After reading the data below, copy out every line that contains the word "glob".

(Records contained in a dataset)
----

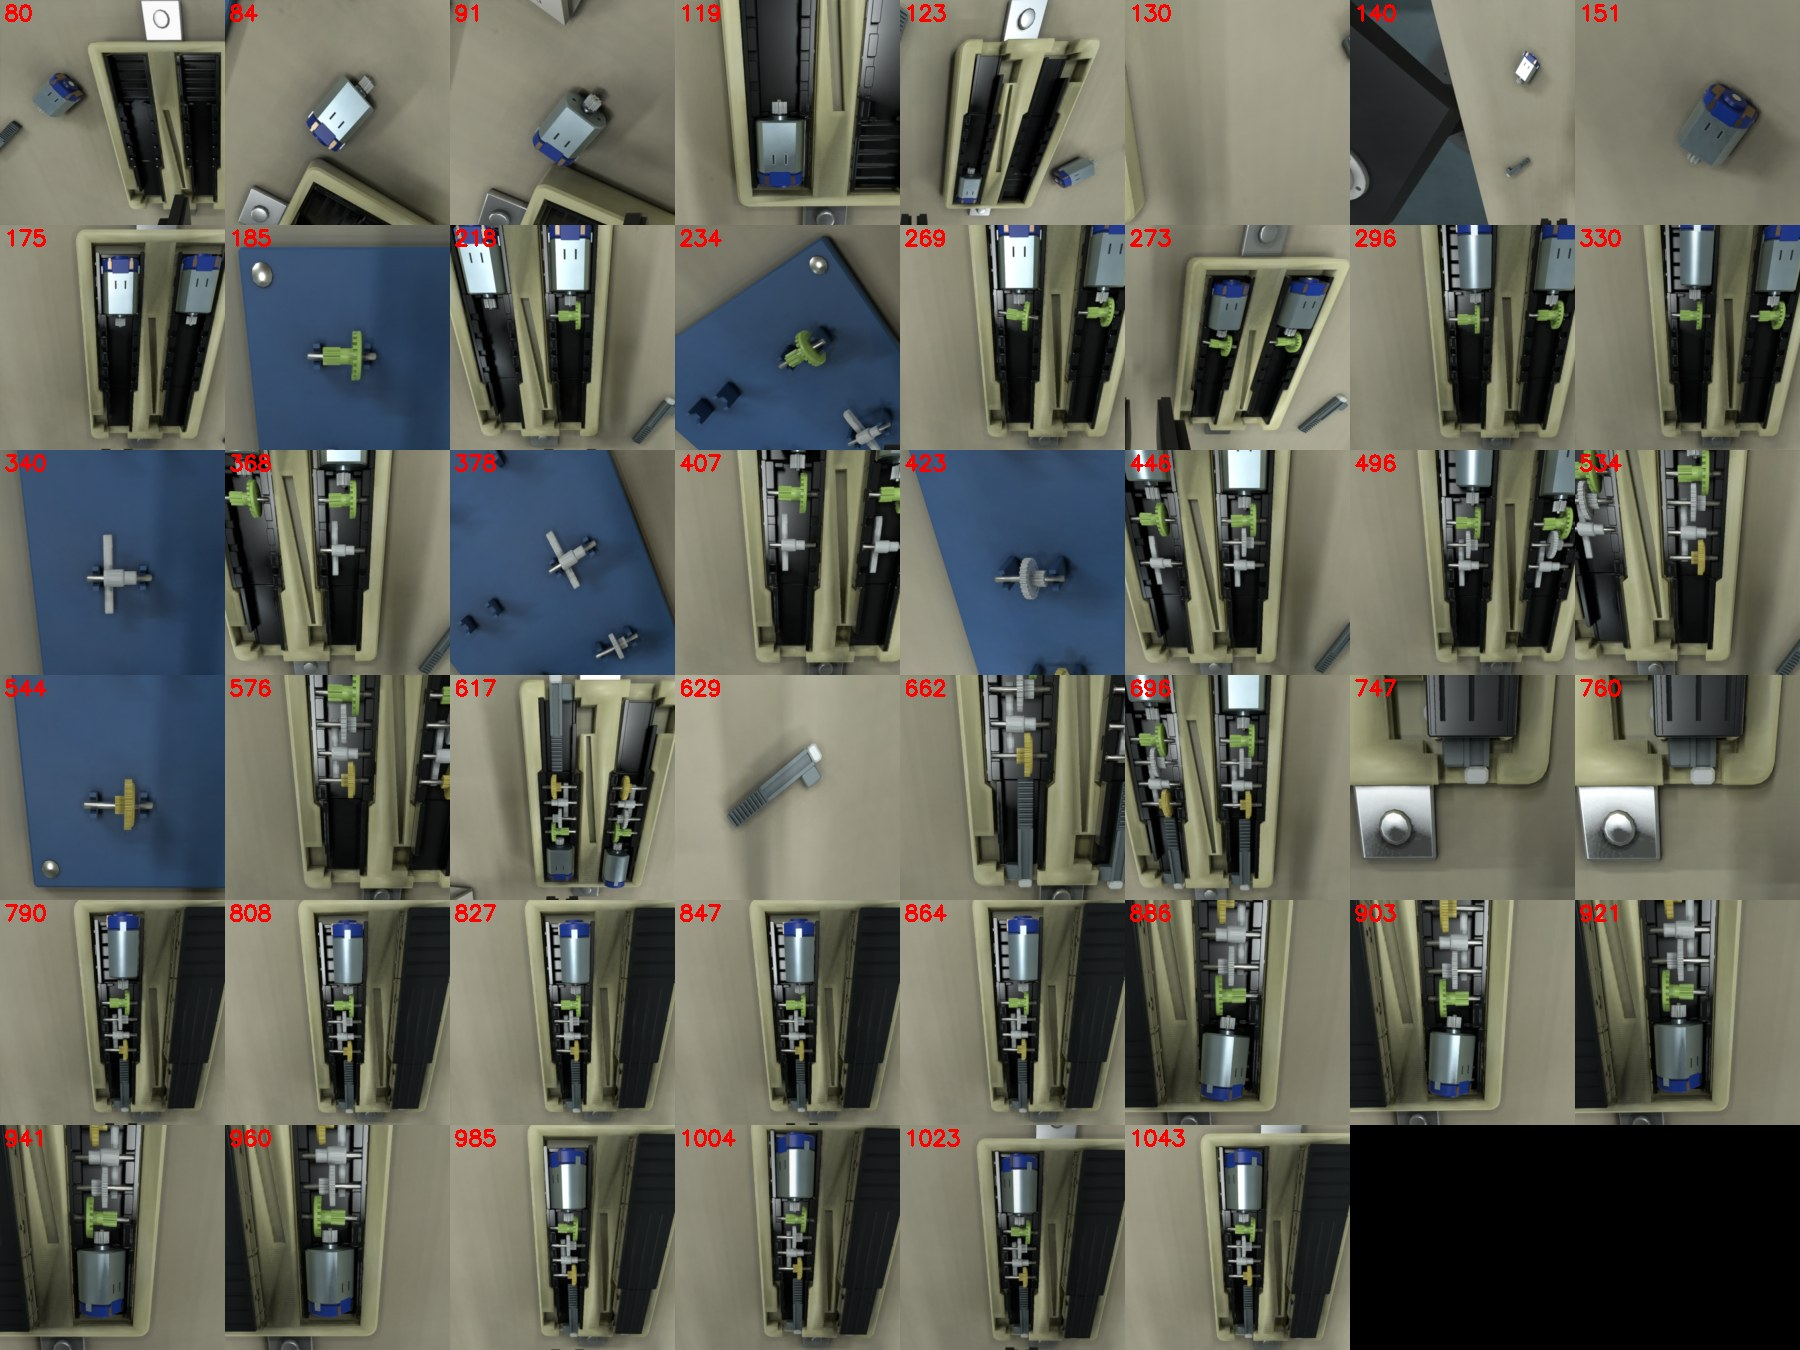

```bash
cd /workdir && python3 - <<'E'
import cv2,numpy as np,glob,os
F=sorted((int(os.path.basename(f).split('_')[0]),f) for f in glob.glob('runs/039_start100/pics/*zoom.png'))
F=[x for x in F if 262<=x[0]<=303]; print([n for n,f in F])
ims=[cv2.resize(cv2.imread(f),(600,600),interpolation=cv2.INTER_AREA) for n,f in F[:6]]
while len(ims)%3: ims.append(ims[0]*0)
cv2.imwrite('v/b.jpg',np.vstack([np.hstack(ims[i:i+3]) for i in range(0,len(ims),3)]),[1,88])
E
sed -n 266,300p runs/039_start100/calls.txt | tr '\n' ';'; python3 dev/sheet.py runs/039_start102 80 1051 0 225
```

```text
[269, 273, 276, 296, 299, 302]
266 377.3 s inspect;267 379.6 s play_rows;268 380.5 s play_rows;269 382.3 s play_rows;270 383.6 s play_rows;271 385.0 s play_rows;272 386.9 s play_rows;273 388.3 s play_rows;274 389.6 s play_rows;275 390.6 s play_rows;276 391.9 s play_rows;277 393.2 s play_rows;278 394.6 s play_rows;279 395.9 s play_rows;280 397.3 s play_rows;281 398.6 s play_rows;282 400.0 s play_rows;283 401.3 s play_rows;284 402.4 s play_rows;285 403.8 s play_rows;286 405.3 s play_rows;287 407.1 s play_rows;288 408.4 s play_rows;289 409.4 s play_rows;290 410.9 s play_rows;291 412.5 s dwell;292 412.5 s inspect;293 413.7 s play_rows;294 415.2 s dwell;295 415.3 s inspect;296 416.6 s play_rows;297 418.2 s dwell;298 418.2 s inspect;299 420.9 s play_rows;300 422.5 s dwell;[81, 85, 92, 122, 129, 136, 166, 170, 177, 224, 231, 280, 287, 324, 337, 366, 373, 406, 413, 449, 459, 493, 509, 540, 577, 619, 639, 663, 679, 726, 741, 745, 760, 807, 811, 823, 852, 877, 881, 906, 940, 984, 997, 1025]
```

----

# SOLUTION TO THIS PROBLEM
import cv2,numpy as np,glob,os
F=sorted((int(os.path.basename(f).split('_')[0]),f) for f in glob.glob('runs/039_start100/pics/*zoom.png'))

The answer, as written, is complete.